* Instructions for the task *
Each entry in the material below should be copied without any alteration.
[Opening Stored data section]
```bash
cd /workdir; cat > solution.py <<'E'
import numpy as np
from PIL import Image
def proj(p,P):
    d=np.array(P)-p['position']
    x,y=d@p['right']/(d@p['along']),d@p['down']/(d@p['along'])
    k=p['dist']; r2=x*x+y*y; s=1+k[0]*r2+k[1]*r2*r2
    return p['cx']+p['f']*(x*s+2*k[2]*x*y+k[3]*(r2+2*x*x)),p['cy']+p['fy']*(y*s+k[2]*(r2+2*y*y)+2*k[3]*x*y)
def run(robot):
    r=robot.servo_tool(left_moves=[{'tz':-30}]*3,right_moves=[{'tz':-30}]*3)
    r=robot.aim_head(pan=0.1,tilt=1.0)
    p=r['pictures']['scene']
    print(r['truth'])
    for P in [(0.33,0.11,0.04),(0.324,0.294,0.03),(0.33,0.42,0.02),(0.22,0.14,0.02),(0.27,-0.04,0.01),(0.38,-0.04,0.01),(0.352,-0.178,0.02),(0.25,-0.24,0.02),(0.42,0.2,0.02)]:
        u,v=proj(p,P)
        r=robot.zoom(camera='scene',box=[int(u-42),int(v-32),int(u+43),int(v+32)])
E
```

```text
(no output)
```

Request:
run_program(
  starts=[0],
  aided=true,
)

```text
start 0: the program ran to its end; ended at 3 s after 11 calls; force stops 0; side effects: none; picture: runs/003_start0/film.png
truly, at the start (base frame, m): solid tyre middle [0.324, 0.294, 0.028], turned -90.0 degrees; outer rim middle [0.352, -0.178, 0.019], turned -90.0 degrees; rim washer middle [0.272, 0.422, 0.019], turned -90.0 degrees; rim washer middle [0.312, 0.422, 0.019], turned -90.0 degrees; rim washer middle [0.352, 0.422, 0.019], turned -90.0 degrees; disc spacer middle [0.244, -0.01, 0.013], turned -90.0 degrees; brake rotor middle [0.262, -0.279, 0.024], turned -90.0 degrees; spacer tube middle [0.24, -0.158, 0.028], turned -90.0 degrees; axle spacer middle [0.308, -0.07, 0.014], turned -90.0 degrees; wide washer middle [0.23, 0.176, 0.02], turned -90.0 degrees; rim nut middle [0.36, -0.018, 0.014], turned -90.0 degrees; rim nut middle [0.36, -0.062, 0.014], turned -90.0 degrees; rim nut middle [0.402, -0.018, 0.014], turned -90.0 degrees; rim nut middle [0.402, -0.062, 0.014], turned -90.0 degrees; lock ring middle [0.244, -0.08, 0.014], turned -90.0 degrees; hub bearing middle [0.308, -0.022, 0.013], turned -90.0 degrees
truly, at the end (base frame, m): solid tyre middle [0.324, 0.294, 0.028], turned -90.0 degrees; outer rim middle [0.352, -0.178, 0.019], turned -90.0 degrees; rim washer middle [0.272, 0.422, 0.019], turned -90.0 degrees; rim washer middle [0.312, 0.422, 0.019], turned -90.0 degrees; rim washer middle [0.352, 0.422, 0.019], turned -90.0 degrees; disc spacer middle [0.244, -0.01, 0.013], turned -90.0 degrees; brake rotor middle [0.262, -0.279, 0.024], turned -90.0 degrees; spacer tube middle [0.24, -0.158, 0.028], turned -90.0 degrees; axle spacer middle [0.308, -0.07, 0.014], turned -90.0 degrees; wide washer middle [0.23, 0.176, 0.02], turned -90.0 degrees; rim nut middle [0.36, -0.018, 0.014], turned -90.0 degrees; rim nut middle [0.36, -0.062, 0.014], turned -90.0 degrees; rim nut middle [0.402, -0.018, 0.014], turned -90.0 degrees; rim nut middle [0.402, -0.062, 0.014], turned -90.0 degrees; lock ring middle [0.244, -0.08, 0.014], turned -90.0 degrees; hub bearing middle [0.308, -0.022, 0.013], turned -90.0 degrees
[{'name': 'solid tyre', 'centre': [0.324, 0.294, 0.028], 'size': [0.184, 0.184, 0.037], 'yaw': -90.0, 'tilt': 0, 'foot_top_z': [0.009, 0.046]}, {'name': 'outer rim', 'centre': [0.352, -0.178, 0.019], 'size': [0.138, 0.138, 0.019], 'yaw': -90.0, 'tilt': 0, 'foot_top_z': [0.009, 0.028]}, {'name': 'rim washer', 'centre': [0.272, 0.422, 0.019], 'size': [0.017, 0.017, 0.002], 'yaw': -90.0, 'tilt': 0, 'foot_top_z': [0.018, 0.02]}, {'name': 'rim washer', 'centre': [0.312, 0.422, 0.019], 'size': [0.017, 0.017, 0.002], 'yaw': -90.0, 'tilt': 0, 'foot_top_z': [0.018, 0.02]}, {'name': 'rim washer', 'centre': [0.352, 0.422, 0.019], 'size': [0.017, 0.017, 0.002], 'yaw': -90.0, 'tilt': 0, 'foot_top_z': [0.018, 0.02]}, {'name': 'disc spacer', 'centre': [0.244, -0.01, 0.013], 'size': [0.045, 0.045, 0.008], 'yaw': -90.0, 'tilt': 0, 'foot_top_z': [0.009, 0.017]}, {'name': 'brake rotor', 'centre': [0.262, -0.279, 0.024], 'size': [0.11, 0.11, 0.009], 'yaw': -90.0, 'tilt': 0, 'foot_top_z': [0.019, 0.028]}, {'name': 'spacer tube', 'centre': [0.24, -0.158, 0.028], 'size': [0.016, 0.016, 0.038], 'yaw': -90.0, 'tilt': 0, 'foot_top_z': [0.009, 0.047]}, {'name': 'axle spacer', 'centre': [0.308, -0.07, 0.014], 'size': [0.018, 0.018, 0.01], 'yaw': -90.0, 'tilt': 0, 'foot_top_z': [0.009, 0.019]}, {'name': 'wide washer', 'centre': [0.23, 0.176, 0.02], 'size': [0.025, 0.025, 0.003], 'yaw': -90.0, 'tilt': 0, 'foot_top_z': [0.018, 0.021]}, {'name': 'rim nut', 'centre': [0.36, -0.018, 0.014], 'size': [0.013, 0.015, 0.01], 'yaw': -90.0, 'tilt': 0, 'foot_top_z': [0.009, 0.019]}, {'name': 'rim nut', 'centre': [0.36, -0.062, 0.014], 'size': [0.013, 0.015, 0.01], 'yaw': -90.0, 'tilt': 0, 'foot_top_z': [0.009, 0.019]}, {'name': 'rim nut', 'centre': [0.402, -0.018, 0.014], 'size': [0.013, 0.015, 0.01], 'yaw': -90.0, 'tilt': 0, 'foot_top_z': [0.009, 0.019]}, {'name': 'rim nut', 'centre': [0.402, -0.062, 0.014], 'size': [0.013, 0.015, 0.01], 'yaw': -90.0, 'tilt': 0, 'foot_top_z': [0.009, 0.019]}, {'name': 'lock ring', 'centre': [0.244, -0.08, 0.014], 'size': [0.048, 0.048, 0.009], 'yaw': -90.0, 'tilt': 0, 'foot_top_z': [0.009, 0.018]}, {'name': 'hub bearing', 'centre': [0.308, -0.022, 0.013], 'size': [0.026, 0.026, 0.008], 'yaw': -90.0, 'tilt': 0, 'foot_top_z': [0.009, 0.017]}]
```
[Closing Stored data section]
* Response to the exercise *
```bash
cd /workdir; cat > solution.py <<'E'
import numpy as np
from PIL import Image
def proj(p,P):
    d=np.array(P)-p['position']
    x,y=d@p['right']/(d@p['along']),d@p['down']/(d@p['along'])
    k=p['dist']; r2=x*x+y*y; s=1+k[0]*r2+k[1]*r2*r2
    return p['cx']+p['f']*(x*s+2*k[2]*x*y+k[3]*(r2+2*x*x)),p['cy']+p['fy']*(y*s+k[2]*(r2+2*y*y)+2*k[3]*x*y)
def run(robot):
    r=robot.servo_tool(left_moves=[{'tz':-30}]*3,right_moves=[{'tz':-30}]*3)
    r=robot.aim_head(pan=0.1,tilt=1.0)
    p=r['pictures']['scene']
    print(r['truth'])
    for P in [(0.33,0.11,0.04),(0.324,0.294,0.03),(0.33,0.42,0.02),(0.22,0.14,0.02),(0.27,-0.04,0.01),(0.38,-0.04,0.01),(0.352,-0.178,0.02),(0.25,-0.24,0.02),(0.42,0.2,0.02)]:
        u,v=proj(p,P)
        r=robot.zoom(camera='scene',box=[int(u-42),int(v-32),int(u+43),int(v+32)])
E
```

```text
(no output)
```

Request:
run_program(
  starts=[0],
  aided=true,
)

```text
start 0: the program ran to its end; ended at 3 s after 11 calls; force stops 0; side effects: none; picture: runs/003_start0/film.png
truly, at the start (base frame, m): solid tyre middle [0.324, 0.294, 0.028], turned -90.0 degrees; outer rim middle [0.352, -0.178, 0.019], turned -90.0 degrees; rim washer middle [0.272, 0.422, 0.019], turned -90.0 degrees; rim washer middle [0.312, 0.422, 0.019], turned -90.0 degrees; rim washer middle [0.352, 0.422, 0.019], turned -90.0 degrees; disc spacer middle [0.244, -0.01, 0.013], turned -90.0 degrees; brake rotor middle [0.262, -0.279, 0.024], turned -90.0 degrees; spacer tube middle [0.24, -0.158, 0.028], turned -90.0 degrees; axle spacer middle [0.308, -0.07, 0.014], turned -90.0 degrees; wide washer middle [0.23, 0.176, 0.02], turned -90.0 degrees; rim nut middle [0.36, -0.018, 0.014], turned -90.0 degrees; rim nut middle [0.36, -0.062, 0.014], turned -90.0 degrees; rim nut middle [0.402, -0.018, 0.014], turned -90.0 degrees; rim nut middle [0.402, -0.062, 0.014], turned -90.0 degrees; lock ring middle [0.244, -0.08, 0.014], turned -90.0 degrees; hub bearing middle [0.308, -0.022, 0.013], turned -90.0 degrees
truly, at the end (base frame, m): solid tyre middle [0.324, 0.294, 0.028], turned -90.0 degrees; outer rim middle [0.352, -0.178, 0.019], turned -90.0 degrees; rim washer middle [0.272, 0.422, 0.019], turned -90.0 degrees; rim washer middle [0.312, 0.422, 0.019], turned -90.0 degrees; rim washer middle [0.352, 0.422, 0.019], turned -90.0 degrees; disc spacer middle [0.244, -0.01, 0.013], turned -90.0 degrees; brake rotor middle [0.262, -0.279, 0.024], turned -90.0 degrees; spacer tube middle [0.24, -0.158, 0.028], turned -90.0 degrees; axle spacer middle [0.308, -0.07, 0.014], turned -90.0 degrees; wide washer middle [0.23, 0.176, 0.02], turned -90.0 degrees; rim nut middle [0.36, -0.018, 0.014], turned -90.0 degrees; rim nut middle [0.36, -0.062, 0.014], turned -90.0 degrees; rim nut middle [0.402, -0.018, 0.014], turned -90.0 degrees; rim nut middle [0.402, -0.062, 0.014], turned -90.0 degrees; lock ring middle [0.244, -0.08, 0.014], turned -90.0 degrees; hub bearing middle [0.308, -0.022, 0.013], turned -90.0 degrees
[{'name': 'solid tyre', 'centre': [0.324, 0.294, 0.028], 'size': [0.184, 0.184, 0.037], 'yaw': -90.0, 'tilt': 0, 'foot_top_z': [0.009, 0.046]}, {'name': 'outer rim', 'centre': [0.352, -0.178, 0.019], 'size': [0.138, 0.138, 0.019], 'yaw': -90.0, 'tilt': 0, 'foot_top_z': [0.009, 0.028]}, {'name': 'rim washer', 'centre': [0.272, 0.422, 0.019], 'size': [0.017, 0.017, 0.002], 'yaw': -90.0, 'tilt': 0, 'foot_top_z': [0.018, 0.02]}, {'name': 'rim washer', 'centre': [0.312, 0.422, 0.019], 'size': [0.017, 0.017, 0.002], 'yaw': -90.0, 'tilt': 0, 'foot_top_z': [0.018, 0.02]}, {'name': 'rim washer', 'centre': [0.352, 0.422, 0.019], 'size': [0.017, 0.017, 0.002], 'yaw': -90.0, 'tilt': 0, 'foot_top_z': [0.018, 0.02]}, {'name': 'disc spacer', 'centre': [0.244, -0.01, 0.013], 'size': [0.045, 0.045, 0.008], 'yaw': -90.0, 'tilt': 0, 'foot_top_z': [0.009, 0.017]}, {'name': 'brake rotor', 'centre': [0.262, -0.279, 0.024], 'size': [0.11, 0.11, 0.009], 'yaw': -90.0, 'tilt': 0, 'foot_top_z': [0.019, 0.028]}, {'name': 'spacer tube', 'centre': [0.24, -0.158, 0.028], 'size': [0.016, 0.016, 0.038], 'yaw': -90.0, 'tilt': 0, 'foot_top_z': [0.009, 0.047]}, {'name': 'axle spacer', 'centre': [0.308, -0.07, 0.014], 'size': [0.018, 0.018, 0.01], 'yaw': -90.0, 'tilt': 0, 'foot_top_z': [0.009, 0.019]}, {'name': 'wide washer', 'centre': [0.23, 0.176, 0.02], 'size': [0.025, 0.025, 0.003], 'yaw': -90.0, 'tilt': 0, 'foot_top_z': [0.018, 0.021]}, {'name': 'rim nut', 'centre': [0.36, -0.018, 0.014], 'size': [0.013, 0.015, 0.01], 'yaw': -90.0, 'tilt': 0, 'foot_top_z': [0.009, 0.019]}, {'name': 'rim nut', 'centre': [0.36, -0.062, 0.014], 'size': [0.013, 0.015, 0.01], 'yaw': -90.0, 'tilt': 0, 'foot_top_z': [0.009, 0.019]}, {'name': 'rim nut', 'centre': [0.402, -0.018, 0.014], 'size': [0.013, 0.015, 0.01], 'yaw': -90.0, 'tilt': 0, 'foot_top_z': [0.009, 0.019]}, {'name': 'rim nut', 'centre': [0.402, -0.062, 0.014], 'size': [0.013, 0.015, 0.01], 'yaw': -90.0, 'tilt': 0, 'foot_top_z': [0.009, 0.019]}, {'name': 'lock ring', 'centre': [0.244, -0.08, 0.014], 'size': [0.048, 0.048, 0.009], 'yaw': -90.0, 'tilt': 0, 'foot_top_z': [0.009, 0.018]}, {'name': 'hub bearing', 'centre': [0.308, -0.022, 0.013], 'size': [0.026, 0.026, 0.008], 'yaw': -90.0, 'tilt': 0, 'foot_top_z': [0.009, 0.017]}]
```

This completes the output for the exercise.